Showing posts with label Alice B. Toklas. Show all posts
Showing posts with label Alice B. Toklas. Show all posts

Wednesday, November 30, 2011

Etta Cone (November 30, 1870)

Etta Cone collected her first Matisse and Picasso paintings during a trip to Paris in 1905. The Matisse shown above was one of many in her immense lifetime collection, now on display at the Baltimore Museum of Art. At the time of the first modern art purchase, she was under the influence of the Stein family: Gertrude and her brothers Leo and Michael, and Michael's wife Sally, all of them intense art patrons and collectors. She had an intense friendship with Gertrude Stein (who knows how intense?) which was excised from history later, probably to please Alice B. Toklas.

Throughout her life, Etta Cone and her sister Claribel Cone (whom I wrote about earlier this month) continued to create an amazing collection of modern art, though she handled it in a very modest and private way.

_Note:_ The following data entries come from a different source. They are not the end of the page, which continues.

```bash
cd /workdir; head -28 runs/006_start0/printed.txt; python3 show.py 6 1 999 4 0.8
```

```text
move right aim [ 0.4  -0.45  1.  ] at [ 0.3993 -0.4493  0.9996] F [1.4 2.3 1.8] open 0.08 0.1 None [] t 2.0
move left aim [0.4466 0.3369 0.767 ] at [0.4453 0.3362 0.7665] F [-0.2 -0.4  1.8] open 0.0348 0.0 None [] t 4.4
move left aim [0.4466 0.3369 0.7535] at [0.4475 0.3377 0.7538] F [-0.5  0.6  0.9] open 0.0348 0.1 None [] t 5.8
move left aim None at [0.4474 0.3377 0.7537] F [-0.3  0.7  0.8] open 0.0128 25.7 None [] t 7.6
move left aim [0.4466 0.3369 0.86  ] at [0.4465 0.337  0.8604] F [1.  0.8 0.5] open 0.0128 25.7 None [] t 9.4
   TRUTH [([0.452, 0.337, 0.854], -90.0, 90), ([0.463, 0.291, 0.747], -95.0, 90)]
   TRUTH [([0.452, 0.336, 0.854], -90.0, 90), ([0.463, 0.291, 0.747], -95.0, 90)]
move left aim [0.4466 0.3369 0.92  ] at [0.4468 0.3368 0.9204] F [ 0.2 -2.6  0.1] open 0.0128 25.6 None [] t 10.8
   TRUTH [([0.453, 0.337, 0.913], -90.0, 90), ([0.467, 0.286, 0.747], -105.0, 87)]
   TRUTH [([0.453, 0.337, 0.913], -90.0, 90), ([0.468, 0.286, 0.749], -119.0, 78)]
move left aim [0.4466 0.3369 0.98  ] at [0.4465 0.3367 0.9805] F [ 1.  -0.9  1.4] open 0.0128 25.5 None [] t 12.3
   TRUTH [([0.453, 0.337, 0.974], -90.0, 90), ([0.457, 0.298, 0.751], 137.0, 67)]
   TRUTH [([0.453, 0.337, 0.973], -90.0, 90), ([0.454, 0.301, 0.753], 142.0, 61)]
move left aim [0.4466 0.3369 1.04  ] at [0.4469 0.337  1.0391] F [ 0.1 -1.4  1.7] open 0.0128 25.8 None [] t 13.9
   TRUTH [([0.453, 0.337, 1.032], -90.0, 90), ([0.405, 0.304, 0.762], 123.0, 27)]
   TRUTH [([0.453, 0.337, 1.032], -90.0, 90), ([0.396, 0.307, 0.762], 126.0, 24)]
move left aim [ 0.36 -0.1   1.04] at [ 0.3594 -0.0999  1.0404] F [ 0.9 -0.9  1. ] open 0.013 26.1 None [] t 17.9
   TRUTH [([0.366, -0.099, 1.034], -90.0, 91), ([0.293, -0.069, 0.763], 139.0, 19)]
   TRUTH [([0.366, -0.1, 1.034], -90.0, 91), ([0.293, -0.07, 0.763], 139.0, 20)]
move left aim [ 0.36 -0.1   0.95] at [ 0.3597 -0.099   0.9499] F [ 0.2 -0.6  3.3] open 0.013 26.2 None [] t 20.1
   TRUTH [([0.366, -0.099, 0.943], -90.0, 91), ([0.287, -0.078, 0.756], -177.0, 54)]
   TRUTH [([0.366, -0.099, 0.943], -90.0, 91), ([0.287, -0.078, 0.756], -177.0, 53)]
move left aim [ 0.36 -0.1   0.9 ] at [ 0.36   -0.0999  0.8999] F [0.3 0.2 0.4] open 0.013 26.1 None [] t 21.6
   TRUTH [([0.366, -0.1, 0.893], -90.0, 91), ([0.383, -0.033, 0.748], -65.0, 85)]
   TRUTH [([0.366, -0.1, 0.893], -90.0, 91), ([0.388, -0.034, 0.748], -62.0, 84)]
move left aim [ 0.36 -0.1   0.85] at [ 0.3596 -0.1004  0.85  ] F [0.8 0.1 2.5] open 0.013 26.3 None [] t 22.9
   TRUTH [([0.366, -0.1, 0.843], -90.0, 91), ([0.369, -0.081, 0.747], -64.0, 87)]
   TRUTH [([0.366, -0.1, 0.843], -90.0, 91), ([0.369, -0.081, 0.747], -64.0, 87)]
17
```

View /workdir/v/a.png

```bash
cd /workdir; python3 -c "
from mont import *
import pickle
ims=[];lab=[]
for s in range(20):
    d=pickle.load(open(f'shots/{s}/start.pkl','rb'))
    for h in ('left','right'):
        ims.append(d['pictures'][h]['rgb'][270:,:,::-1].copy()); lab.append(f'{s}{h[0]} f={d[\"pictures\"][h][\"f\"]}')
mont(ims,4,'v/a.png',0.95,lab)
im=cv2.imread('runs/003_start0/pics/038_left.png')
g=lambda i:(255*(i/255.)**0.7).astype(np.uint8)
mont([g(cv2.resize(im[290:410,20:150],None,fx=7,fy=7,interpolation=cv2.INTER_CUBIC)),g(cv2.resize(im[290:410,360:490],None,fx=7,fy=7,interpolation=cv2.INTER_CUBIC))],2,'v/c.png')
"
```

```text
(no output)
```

In The Art of Acquiring: A Portrait of Etta and Claribel Cone, author Mary Gabriel documents the somewhat unequal relationship of the two Cone sisters, who are now recognized as visionaries in the early appreciation of modern art.

Though not religious, and not active in Baltimore's Jewish community, Etta had some vague Jewish identity, and once wrote to Gertrude Stein: “Happy New Year to you, you heathen." *

Saturday, April 30, 2011

Alice B. Toklas (April 30, 1877)

In 1933 the not-yet famous Gertrude Stein wrote the Autobiography of Alice B. Toklas, saying she waited for Alice to write it herself, and finally gave up and did it for her. They had been together since 1907 and Stein sometimes referred to Alice as her wife. The Autobiography was Gertrude's first big success as a writer -- before that she had mainly been an influence on a generation of writers in Paris.

One of Gertrude Stein’s most often paraphrased statements was about Alice’s birthplace, Oakland, CA: when you get there, there’s no there there.

After Gertrude Stein died Stein’s family disowned Alice and took all their possessions (gay marriage didn’t exist, the “real” family got everything). To support herself, Alice wrote a cookbook memorializing the foods the two of them had enjoyed together. Alice had a second round of fame in the 1960s, shortly before her death, because of the recipe she included for cannabis brownies.

There’s every reason to believe that Gertrude and Alice observed no religion whatsoever but also never repudiated their Jewish roots: Secular. Jews.